2014 yılında, Brezilya’daki araştırmacılar, hepsi oturma-kalkma testi uygulayan ve başarı sayısına göre puanlanan 51 ila 80 yaşları arasındaki 2 bin yetişkini inceledi. Altı yıl sonra, en düşük oturma-kalkma test puanlarına sahip olanların (yani en azını başaranların) en yüksek ölüm oranına sahip olduğu tespit edildi. Squat gibi düzenli kas güçlendirme aktiviteleri yapmanın, kardiyovasküler hastalık, kanser, diyabet, akciğer kanseri ve her türlü nedene bağlı ölüm riskinin yaklaşık %20 daha düşük olmasıyla ilişkili olduğu belirlendi. Orta düzeyde egzersiz yapmanın, hücre bölünmesi sırasında kromozomları koruyan telomerler olarak bilinen yapıların kısalmasını yavaşlattığı düşünülmektedir.
Uzmanlar, her gece aynı saatte yatmanızı öneriyor. Bu sayede beyniniz, uykulu hissetmeseniz bile belirli bir saatte uyuma alışkanlığı geliştirmiş olur. 172 bin 321 yetişkinin katıldığı son araştırmaya göre, yeterince uyuyan erkekler, uyumayanlara göre ortalama beş yıl daha uzun yaşıyor. Kadınlar için bu süre ise iki yıl. Ancak, yetişkinlerin üçte biri yeterince uzun süre iyi uyumuyor ve bu durum, kalp krizi, bunama ve diyabet gibi sağlık sorunları riskini artırıyor. Dr. Siow, her gece aynı saatte yatmanın, vücudun doğal olarak düzenli bir uyku-uyanıklık döngüsüne uyum sağlamasına yardımcı olacağını belirtiyor: “Bu şekilde uykuya dalmak daha kolay oluyor…”
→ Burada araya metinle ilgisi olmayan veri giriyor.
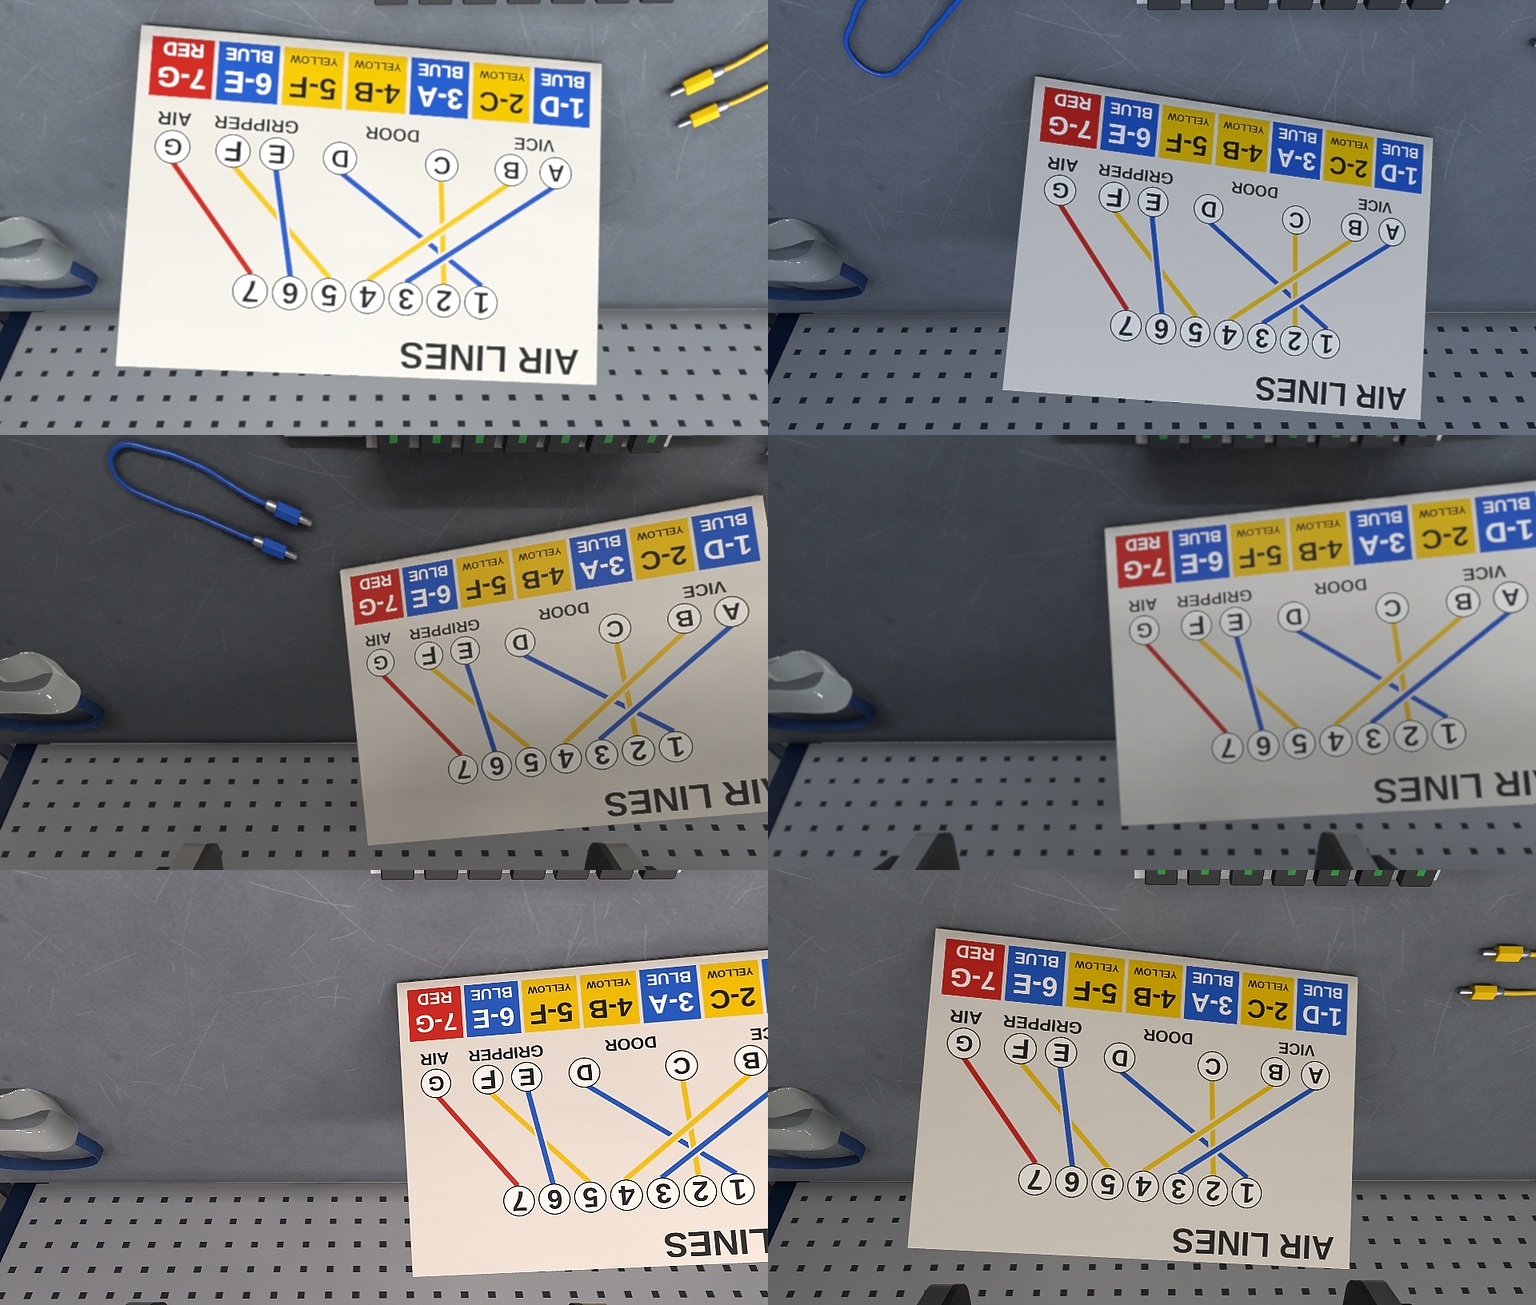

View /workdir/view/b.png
Araştırmalar, mercimek gibi baklagilleri daha fazla tüketmenin yaşam süresine önemli katkılar sağladığını ortaya koyuyor. PLoS Medicine dergisinde 2022’de yayınlanan bir araştırmaya göre, düzenli olarak mercimek, yulaf ve tam buğday ekmeği gibi tam tahıllar tüketen bireyler, bunları tüketmeyenlere göre daha uzun yaşayabiliyor. Araştırma, daha fazla baklagil (fasulye, nohut ve mercimek) yemenin yaşam yılı açısından en büyük kazanımlara yol açtığını ve hem erkekler hem de kadınlar için 2,3 yıl daha fazla yaşam beklentisi sağladığını gösterdi. Çalışma, sağlıklı bir diyetin ne kadar erken benimsenirse o kadar etkili olduğunu ortaya koydu; 20 yaşında daha sağlıklı bir diyet benimseyen bir kadın, yaşam süresini en az on yıl uzatabilirken, aynı yaşta sağlıklı beslenmeye başlayan bir erkek ömrüne 13 yıl ekleyebilir. Ayrıca, daha yüksek miktarda diyet lifinin daha uzun telomer uzunluğu ile de bağlantılı olduğu düşünülüyor. Bunun nedeni, lifin sindirimi yavaşlatarak kan şekerinin ani yükselme riskini azaltması olabilir.